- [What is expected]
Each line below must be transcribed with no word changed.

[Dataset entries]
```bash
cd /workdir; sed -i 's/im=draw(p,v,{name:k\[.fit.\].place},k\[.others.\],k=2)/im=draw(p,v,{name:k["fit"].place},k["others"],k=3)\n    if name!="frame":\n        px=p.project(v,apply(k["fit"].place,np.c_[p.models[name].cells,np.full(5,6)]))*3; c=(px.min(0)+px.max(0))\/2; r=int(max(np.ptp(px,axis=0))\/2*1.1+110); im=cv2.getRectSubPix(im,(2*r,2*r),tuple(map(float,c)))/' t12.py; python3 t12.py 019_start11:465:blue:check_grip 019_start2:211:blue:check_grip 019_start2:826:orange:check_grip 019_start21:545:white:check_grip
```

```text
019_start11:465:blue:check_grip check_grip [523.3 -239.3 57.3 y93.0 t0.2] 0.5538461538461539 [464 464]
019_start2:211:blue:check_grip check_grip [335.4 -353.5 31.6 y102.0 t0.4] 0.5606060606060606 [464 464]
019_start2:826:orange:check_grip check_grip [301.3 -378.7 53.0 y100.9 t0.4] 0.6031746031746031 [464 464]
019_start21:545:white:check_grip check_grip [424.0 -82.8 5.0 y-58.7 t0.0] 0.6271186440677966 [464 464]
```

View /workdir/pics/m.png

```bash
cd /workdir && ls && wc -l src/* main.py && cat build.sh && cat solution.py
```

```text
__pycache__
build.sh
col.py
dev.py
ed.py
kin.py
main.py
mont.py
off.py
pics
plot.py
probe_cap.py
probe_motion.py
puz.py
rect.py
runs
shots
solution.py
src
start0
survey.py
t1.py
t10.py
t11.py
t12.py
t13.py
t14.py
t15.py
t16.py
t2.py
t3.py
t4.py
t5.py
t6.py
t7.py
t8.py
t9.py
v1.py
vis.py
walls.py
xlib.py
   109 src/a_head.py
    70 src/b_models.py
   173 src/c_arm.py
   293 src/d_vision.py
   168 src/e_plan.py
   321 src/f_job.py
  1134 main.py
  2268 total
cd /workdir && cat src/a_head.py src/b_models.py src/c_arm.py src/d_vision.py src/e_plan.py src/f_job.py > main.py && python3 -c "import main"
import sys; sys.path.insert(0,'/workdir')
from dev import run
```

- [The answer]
```bash
cd /workdir; sed -i 's/im=draw(p,v,{name:k\[.fit.\].place},k\[.others.\],k=2)/im=draw(p,v,{name:k["fit"].place},k["others"],k=3)\n    if name!="frame":\n        px=p.project(v,apply(k["fit"].place,np.c_[p.models[name].cells,np.full(5,6)]))*3; c=(px.min(0)+px.max(0))\/2; r=int(max(np.ptp(px,axis=0))\/2*1.1+110); im=cv2.getRectSubPix(im,(2*r,2*r),tuple(map(float,c)))/' t12.py; python3 t12.py 019_start11:465:blue:check_grip 019_start2:211:blue:check_grip 019_start2:826:orange:check_grip 019_start21:545:white:check_grip
```

```text
019_start11:465:blue:check_grip check_grip [523.3 -239.3 57.3 y93.0 t0.2] 0.5538461538461539 [464 464]
019_start2:211:blue:check_grip check_grip [335.4 -353.5 31.6 y102.0 t0.4] 0.5606060606060606 [464 464]
019_start2:826:orange:check_grip check_grip [301.3 -378.7 53.0 y100.9 t0.4] 0.6031746031746031 [464 464]
019_start21:545:white:check_grip check_grip [424.0 -82.8 5.0 y-58.7 t0.0] 0.6271186440677966 [464 464]
```

View /workdir/pics/m.png

```bash
cd /workdir && ls && wc -l src/* main.py && cat build.sh && cat solution.py
```

```text
__pycache__
build.sh
col.py
dev.py
ed.py
kin.py
main.py
mont.py
off.py
pics
plot.py
probe_cap.py
probe_motion.py
puz.py
rect.py
runs
shots
solution.py
src
start0
survey.py
t1.py
t10.py
t11.py
t12.py
t13.py
t14.py
t15.py
t16.py
t2.py
t3.py
t4.py
t5.py
t6.py
t7.py
t8.py
t9.py
v1.py
vis.py
walls.py
xlib.py
   109 src/a_head.py
    70 src/b_models.py
   173 src/c_arm.py
   293 src/d_vision.py
   168 src/e_plan.py
   321 src/f_job.py
  1134 main.py
  2268 total
cd /workdir && cat src/a_head.py src/b_models.py src/c_arm.py src/d_vision.py src/e_plan.py src/f_job.py > main.py && python3 -c "import main"
import sys; sys.path.insert(0,'/workdir')
from dev import run
```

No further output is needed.